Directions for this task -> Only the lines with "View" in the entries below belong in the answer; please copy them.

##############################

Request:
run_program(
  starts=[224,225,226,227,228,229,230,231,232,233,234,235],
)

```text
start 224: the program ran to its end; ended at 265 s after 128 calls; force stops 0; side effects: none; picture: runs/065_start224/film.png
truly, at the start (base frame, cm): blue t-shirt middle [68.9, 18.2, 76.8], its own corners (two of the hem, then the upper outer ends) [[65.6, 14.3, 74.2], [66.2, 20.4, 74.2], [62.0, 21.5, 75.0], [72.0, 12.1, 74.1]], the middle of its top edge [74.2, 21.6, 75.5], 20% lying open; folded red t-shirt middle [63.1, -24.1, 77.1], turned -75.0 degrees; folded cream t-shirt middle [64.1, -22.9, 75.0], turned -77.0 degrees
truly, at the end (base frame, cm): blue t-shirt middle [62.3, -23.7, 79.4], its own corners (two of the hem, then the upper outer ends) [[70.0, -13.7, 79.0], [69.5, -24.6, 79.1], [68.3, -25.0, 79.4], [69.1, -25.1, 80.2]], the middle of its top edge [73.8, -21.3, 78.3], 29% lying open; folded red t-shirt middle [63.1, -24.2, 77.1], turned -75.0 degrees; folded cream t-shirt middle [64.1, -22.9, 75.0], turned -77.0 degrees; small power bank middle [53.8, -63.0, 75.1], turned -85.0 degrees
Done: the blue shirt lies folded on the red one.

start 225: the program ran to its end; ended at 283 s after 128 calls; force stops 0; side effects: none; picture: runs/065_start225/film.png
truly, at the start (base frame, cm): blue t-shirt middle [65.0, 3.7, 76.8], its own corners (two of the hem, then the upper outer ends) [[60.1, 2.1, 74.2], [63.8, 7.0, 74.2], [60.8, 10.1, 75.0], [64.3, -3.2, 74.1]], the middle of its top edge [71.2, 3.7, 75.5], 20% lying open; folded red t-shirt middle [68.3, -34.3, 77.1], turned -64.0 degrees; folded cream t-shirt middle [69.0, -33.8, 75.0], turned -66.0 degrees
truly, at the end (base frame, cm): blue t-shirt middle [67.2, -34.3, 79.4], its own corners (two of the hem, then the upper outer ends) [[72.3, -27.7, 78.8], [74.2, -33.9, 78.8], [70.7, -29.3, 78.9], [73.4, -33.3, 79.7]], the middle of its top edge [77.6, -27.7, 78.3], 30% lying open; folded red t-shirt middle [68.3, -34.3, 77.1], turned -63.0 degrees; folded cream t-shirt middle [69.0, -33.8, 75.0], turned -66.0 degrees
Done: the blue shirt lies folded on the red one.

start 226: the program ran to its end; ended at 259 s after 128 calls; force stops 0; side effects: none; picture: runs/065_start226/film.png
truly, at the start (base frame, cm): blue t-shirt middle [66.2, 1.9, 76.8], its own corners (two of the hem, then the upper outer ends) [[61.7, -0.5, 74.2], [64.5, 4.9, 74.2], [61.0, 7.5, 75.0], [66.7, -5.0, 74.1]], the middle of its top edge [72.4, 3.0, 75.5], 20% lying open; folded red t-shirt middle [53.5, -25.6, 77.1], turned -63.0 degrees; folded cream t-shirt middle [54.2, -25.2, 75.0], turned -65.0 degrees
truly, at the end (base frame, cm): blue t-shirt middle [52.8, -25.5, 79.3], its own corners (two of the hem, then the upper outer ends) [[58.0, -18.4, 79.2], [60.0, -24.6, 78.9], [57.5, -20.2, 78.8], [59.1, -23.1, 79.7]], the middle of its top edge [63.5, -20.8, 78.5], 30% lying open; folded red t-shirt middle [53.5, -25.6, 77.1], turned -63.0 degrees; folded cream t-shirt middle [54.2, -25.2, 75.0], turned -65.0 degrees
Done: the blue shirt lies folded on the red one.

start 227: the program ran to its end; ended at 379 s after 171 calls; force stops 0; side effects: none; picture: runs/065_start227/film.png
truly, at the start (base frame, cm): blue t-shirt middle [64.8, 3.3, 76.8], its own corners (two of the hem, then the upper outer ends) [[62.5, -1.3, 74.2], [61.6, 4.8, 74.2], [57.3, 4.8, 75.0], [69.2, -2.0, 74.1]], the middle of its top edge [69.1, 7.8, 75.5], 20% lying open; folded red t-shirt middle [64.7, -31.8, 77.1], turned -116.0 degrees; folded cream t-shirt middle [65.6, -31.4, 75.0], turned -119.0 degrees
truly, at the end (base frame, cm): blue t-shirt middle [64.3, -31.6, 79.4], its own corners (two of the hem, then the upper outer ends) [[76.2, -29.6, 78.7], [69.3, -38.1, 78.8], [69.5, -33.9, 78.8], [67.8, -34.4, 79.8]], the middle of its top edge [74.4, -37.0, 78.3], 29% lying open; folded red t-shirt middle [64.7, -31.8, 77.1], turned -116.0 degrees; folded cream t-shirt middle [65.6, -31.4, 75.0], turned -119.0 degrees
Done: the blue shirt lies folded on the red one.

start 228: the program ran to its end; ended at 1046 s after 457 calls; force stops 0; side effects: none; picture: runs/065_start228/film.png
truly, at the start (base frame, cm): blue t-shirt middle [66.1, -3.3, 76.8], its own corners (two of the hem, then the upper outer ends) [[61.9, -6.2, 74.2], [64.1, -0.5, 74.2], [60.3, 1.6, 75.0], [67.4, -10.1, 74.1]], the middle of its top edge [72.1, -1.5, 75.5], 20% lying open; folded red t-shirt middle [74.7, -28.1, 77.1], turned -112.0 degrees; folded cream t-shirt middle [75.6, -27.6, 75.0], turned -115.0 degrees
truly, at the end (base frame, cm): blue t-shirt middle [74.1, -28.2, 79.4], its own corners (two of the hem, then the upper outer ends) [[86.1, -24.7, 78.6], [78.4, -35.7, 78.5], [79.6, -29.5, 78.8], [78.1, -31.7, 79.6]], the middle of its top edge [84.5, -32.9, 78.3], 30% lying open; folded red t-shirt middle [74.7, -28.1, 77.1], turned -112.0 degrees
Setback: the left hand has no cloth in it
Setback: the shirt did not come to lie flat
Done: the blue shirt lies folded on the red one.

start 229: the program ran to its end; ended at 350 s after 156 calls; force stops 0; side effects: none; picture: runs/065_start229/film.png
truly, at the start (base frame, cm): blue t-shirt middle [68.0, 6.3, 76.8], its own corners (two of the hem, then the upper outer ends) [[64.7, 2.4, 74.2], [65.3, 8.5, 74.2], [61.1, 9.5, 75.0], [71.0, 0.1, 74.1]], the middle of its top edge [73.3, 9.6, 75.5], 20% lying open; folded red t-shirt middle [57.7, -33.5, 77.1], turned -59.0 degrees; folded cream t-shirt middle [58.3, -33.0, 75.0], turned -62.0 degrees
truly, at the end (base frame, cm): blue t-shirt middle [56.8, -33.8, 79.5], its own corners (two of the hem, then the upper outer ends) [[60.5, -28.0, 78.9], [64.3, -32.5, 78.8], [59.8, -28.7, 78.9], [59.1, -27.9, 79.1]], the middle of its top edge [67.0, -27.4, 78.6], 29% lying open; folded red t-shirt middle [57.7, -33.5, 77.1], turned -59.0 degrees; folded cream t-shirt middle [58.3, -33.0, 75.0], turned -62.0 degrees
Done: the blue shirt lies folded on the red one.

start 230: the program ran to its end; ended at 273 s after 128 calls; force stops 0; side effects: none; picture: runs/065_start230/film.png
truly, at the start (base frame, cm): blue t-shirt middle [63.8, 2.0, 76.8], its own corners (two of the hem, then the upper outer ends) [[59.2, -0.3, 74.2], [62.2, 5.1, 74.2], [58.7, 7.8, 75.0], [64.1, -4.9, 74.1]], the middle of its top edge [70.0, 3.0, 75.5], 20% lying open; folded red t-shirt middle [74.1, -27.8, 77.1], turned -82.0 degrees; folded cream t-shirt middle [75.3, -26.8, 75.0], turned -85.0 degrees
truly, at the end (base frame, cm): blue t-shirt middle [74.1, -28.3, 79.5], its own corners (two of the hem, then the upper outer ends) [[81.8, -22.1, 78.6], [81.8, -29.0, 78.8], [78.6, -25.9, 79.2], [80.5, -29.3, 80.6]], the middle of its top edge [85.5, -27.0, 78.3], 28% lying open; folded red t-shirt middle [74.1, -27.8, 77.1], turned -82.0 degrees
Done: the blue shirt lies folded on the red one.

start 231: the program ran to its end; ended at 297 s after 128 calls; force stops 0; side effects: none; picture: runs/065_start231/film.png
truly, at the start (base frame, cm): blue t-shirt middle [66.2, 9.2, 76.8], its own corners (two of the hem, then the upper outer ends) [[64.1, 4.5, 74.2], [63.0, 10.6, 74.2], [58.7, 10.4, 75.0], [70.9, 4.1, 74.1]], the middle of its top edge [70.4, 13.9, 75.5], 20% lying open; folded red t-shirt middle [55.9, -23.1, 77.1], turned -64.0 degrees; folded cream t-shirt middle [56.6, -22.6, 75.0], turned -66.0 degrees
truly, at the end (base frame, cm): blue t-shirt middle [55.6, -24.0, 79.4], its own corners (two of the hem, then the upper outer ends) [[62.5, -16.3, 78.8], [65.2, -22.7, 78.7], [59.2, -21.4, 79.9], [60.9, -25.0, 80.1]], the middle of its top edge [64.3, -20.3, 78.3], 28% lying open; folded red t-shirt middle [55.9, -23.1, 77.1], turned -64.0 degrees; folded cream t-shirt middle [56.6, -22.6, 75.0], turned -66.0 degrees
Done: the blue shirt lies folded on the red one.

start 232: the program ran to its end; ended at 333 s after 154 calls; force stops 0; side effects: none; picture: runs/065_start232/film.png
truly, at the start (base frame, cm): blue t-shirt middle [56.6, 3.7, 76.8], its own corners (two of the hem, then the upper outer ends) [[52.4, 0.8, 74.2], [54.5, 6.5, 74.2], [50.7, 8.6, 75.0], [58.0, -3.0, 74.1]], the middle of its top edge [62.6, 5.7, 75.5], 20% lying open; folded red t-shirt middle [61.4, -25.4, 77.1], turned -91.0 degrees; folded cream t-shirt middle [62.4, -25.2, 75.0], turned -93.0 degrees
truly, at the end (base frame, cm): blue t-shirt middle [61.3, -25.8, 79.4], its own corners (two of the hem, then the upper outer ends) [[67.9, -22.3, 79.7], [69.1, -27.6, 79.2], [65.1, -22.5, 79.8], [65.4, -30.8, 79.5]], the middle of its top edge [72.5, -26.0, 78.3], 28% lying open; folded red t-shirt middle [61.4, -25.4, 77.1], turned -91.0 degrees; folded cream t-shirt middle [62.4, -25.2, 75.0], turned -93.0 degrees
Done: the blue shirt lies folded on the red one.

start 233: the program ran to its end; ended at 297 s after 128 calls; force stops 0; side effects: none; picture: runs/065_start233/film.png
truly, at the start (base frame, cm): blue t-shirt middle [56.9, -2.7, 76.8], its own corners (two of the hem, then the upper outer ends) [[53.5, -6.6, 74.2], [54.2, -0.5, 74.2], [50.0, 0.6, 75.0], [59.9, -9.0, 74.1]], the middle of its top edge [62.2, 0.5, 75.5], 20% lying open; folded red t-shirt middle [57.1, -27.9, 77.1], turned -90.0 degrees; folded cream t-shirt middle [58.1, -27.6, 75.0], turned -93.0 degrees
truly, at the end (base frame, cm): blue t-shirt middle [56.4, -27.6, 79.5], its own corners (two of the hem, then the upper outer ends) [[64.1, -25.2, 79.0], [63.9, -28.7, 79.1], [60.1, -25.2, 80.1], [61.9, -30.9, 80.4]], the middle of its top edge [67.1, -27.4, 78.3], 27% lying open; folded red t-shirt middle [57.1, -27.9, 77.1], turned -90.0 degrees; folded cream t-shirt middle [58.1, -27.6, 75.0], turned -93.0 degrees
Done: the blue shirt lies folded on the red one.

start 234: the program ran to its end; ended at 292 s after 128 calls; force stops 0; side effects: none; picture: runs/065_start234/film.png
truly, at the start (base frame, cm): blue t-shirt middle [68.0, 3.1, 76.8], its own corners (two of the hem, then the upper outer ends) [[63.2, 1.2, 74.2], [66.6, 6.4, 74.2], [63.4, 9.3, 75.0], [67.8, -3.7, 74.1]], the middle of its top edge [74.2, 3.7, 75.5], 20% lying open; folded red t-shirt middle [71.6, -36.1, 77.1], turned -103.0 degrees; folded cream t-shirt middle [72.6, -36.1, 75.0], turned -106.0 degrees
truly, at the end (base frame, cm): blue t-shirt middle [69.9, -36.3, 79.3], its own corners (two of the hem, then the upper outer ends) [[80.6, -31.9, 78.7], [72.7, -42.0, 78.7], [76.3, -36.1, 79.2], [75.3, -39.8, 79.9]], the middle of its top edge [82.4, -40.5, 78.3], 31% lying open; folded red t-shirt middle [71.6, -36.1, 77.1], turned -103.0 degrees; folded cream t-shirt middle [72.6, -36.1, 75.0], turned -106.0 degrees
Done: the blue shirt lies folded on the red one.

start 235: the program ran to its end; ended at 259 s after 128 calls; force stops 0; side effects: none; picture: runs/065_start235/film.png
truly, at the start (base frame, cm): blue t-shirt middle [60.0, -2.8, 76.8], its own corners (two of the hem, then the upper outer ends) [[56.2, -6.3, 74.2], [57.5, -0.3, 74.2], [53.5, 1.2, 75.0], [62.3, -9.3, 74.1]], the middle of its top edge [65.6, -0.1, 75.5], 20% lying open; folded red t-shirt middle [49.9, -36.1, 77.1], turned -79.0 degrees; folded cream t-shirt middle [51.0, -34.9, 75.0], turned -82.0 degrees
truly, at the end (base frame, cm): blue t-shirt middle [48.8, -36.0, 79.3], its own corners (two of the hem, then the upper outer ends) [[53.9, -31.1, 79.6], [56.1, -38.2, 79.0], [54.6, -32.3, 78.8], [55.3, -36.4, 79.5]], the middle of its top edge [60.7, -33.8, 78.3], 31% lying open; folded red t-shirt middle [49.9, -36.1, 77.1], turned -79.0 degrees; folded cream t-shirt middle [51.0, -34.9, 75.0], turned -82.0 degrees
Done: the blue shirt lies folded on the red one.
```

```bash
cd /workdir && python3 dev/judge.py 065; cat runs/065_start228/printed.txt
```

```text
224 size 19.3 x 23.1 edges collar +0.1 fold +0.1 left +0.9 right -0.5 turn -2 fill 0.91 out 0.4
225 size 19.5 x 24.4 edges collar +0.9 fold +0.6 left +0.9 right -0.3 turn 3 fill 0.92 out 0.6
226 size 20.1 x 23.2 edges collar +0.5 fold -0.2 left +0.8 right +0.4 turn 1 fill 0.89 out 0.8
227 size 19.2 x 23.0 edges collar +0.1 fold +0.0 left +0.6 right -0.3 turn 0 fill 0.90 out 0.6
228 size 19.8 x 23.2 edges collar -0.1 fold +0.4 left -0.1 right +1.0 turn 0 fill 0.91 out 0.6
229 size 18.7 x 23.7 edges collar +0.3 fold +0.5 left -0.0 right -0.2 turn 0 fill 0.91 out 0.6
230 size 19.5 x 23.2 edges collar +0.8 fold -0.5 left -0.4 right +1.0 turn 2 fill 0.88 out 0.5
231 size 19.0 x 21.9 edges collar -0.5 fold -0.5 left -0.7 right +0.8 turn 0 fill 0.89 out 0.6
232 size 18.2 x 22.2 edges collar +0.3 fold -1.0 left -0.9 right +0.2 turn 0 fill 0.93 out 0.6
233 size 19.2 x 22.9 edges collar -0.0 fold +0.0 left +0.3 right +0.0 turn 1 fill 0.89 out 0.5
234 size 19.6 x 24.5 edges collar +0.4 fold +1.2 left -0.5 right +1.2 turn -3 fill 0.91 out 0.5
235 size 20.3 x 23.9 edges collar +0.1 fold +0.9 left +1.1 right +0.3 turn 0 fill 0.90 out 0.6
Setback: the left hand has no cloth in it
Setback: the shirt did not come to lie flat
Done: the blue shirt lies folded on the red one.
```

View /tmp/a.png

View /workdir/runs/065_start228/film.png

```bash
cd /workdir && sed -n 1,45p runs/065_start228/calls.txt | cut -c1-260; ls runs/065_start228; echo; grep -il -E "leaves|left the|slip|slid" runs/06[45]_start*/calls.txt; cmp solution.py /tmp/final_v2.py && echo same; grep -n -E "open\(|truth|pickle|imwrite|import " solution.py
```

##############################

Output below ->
View /tmp/a.png
View /workdir/runs/065_start228/film.png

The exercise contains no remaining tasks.